Membrane Processes to Medical Diagnostics and Drug Delivery

Monday Speaker Abstracts

12

Membrane Binding and Remodelling by the COPII Complex

Jan Auerswald, Sebastian Daum, Jan Ebenhan, Daniela Kruger, Mona Gross, Stefan Werner,

Kirsten Bacia

.

University of Halle, Halle, Germany.

COPII vesicles are responsible for transporting cargo from the ER towards the Golgi apparatus in

the secretory pathway. The small GTPase Sar1, which belongs to Sar1/Arf family of GTPases

and the Ras-superfamily, is an essential component in COPII-vesicle formation.

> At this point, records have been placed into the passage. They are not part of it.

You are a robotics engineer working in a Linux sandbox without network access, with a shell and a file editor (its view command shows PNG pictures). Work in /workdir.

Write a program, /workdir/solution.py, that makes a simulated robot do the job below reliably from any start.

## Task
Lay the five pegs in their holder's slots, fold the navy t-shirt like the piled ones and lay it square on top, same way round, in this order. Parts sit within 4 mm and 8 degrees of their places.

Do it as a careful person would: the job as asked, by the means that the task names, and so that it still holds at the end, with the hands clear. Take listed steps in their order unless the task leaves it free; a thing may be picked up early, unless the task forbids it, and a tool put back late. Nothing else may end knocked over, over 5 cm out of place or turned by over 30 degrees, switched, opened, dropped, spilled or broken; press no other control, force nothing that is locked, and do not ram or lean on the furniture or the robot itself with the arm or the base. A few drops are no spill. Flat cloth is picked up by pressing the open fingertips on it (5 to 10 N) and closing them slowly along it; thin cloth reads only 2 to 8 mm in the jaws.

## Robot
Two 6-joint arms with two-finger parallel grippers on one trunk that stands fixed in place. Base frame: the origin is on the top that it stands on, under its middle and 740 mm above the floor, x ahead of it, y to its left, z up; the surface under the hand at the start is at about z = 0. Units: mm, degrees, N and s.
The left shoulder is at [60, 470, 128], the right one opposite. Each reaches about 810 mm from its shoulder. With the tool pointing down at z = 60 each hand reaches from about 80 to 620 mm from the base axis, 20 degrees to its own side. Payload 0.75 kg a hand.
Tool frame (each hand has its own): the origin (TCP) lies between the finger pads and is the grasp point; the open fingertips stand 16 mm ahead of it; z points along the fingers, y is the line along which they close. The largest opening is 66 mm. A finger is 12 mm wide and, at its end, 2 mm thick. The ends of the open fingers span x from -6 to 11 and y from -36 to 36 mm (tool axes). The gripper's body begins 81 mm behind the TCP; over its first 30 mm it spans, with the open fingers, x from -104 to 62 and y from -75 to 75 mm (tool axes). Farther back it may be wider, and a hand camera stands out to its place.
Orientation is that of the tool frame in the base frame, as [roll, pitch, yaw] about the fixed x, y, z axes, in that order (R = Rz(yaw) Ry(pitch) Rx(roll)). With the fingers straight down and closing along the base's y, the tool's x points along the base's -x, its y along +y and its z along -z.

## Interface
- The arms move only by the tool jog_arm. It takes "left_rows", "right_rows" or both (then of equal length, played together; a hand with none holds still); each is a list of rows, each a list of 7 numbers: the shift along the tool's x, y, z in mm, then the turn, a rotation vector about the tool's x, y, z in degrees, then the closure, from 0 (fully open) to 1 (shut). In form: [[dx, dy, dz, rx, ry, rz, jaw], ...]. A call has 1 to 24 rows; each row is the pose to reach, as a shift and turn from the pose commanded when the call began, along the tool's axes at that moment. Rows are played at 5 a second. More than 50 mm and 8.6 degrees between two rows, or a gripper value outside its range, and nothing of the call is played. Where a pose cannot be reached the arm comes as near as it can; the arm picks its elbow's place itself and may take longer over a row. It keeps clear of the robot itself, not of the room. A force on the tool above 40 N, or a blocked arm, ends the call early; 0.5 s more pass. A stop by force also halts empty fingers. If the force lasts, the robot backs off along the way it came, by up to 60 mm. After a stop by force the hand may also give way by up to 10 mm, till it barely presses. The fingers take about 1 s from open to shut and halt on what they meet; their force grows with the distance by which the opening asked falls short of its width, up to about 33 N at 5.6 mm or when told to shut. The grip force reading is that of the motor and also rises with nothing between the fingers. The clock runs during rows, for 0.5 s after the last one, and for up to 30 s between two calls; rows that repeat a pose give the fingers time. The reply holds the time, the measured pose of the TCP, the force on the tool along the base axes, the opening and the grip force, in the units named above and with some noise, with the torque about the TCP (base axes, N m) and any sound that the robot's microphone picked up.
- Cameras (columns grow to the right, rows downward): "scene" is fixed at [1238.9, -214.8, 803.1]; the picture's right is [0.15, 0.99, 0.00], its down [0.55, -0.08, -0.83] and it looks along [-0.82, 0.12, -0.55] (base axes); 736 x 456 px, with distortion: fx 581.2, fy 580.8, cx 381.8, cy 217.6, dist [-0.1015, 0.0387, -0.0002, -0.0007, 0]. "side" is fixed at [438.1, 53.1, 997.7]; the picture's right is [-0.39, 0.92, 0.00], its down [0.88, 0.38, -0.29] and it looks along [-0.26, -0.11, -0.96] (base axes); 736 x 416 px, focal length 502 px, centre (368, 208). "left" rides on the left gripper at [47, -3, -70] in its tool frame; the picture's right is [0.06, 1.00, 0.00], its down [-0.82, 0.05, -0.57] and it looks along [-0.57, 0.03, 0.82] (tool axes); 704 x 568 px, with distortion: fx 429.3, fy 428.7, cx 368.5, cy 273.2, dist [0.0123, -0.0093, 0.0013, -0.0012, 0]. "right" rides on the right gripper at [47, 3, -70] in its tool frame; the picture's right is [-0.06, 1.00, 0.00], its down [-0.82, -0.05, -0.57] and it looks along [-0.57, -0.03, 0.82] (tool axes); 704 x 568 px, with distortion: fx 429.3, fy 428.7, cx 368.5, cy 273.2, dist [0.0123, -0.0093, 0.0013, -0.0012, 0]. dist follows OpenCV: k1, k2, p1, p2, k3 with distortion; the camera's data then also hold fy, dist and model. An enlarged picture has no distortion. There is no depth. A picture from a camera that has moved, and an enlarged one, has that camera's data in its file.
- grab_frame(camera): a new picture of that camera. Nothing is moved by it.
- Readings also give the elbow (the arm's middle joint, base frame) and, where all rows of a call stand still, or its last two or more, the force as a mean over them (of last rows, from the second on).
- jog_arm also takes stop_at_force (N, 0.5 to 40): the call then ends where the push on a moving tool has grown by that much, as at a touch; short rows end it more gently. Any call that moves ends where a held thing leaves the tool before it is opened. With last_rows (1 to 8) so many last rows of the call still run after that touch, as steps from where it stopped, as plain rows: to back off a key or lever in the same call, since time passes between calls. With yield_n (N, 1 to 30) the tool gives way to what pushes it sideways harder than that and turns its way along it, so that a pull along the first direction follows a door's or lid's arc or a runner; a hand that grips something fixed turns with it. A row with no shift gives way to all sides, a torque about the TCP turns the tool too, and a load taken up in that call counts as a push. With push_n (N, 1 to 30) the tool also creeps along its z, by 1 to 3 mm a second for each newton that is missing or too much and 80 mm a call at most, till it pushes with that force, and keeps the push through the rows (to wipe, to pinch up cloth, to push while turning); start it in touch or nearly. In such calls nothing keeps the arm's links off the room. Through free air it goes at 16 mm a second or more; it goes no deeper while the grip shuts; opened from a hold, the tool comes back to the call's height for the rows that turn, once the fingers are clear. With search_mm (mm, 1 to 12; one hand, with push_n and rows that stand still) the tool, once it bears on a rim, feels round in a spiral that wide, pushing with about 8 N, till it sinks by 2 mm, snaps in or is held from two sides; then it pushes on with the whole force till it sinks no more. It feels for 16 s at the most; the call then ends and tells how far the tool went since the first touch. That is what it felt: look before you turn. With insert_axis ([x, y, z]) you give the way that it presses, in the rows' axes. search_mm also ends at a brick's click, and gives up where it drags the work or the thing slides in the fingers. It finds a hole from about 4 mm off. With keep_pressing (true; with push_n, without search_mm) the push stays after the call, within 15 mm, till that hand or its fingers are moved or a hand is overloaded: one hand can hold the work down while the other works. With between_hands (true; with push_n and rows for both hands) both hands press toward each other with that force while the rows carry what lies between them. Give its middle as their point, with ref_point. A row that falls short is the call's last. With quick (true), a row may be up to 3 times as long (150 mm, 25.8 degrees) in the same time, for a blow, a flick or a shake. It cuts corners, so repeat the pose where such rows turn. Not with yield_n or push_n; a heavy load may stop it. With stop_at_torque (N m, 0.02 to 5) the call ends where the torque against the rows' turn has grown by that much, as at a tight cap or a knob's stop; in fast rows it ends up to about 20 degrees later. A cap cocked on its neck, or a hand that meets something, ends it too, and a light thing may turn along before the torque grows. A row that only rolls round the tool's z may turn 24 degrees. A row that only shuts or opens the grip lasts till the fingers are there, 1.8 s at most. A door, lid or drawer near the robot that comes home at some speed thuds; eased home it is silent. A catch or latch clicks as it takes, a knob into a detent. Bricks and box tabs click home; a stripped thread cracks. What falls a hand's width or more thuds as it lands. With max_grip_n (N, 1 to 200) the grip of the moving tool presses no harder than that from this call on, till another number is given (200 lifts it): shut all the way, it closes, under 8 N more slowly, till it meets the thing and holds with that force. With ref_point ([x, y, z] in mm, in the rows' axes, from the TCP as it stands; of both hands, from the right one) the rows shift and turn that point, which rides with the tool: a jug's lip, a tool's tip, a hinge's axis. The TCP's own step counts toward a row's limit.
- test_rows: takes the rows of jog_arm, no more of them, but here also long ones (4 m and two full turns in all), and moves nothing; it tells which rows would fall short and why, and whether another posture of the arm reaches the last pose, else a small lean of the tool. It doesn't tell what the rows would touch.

Upon activation

with GTP, Sar1 binds to membranes, embedding an amphipathic helix into the proximal leaflet

of the bilayer. The exact role of GTP presence versus GTP hydrolysis in the formation in COPII

vesicle fission is still controversial. We study COPII vesicle formation in a bottom-up fashion on

S. cerevisiae

proteins using cryo-electron microscopy techniques, confocal imaging and

biophysical techniques. Cryo-EM shows strongly different COPII coat morphologies under GTP

hydrolyzing versus non-hydrolyzing conditions. More subtle differences are observed by cryo-

EM among reconstituted COPII samples under non-hydrolyzing conditions. Membrane binding

of the small GTPases Sar1 and Arf1 is studied using biophysical techniques. By combining

fluorescence correlation spectroscopy (FCS) with a Langmuir film balance, the protein’s

footprint in the proximal membrane leaflet is revealed. Dual-color fluorescence cross-correlation

spectroscopy analysis has been developed into a method for obtaining binding curves and testing

binding models of protein binding to freely diffusing vesicles. The higher specificity makes

fluorescence cross-correlation advantageous compared to previous fluorescence autocorrelation

analysis also for small vesicle applications.